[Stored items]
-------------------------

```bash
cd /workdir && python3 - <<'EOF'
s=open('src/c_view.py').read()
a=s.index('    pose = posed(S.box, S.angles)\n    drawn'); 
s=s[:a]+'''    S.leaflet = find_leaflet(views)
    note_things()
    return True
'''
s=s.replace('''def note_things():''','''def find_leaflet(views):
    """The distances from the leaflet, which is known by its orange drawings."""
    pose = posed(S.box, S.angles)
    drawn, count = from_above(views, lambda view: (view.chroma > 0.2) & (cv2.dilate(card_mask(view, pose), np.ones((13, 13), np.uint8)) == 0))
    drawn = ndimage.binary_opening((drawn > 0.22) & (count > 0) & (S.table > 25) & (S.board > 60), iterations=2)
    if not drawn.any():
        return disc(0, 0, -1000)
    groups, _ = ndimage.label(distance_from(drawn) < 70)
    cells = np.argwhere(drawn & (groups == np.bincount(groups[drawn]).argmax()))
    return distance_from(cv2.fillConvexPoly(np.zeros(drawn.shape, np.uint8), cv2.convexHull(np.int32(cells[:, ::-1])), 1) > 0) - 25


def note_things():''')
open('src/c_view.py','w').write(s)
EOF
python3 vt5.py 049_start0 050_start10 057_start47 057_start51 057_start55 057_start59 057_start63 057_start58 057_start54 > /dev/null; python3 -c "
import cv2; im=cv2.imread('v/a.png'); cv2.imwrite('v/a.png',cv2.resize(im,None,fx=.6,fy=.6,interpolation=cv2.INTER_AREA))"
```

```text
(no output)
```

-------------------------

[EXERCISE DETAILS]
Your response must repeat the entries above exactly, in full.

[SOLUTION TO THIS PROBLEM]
```bash
cd /workdir && python3 - <<'EOF'
s=open('src/c_view.py').read()
a=s.index('    pose = posed(S.box, S.angles)\n    drawn'); 
s=s[:a]+'''    S.leaflet = find_leaflet(views)
    note_things()
    return True
'''
s=s.replace('''def note_things():''','''def find_leaflet(views):
    """The distances from the leaflet, which is known by its orange drawings."""
    pose = posed(S.box, S.angles)
    drawn, count = from_above(views, lambda view: (view.chroma > 0.2) & (cv2.dilate(card_mask(view, pose), np.ones((13, 13), np.uint8)) == 0))
    drawn = ndimage.binary_opening((drawn > 0.22) & (count > 0) & (S.table > 25) & (S.board > 60), iterations=2)
    if not drawn.any():
        return disc(0, 0, -1000)
    groups, _ = ndimage.label(distance_from(drawn) < 70)
    cells = np.argwhere(drawn & (groups == np.bincount(groups[drawn]).argmax()))
    return distance_from(cv2.fillConvexPoly(np.zeros(drawn.shape, np.uint8), cv2.convexHull(np.int32(cells[:, ::-1])), 1) > 0) - 25


def note_things():''')
open('src/c_view.py','w').write(s)
EOF
python3 vt5.py 049_start0 050_start10 057_start47 057_start51 057_start55 057_start59 057_start63 057_start58 057_start54 > /dev/null; python3 -c "
import cv2; im=cv2.imread('v/a.png'); cv2.imwrite('v/a.png',cv2.resize(im,None,fx=.6,fy=.6,interpolation=cv2.INTER_AREA))"
```

```text
(no output)
```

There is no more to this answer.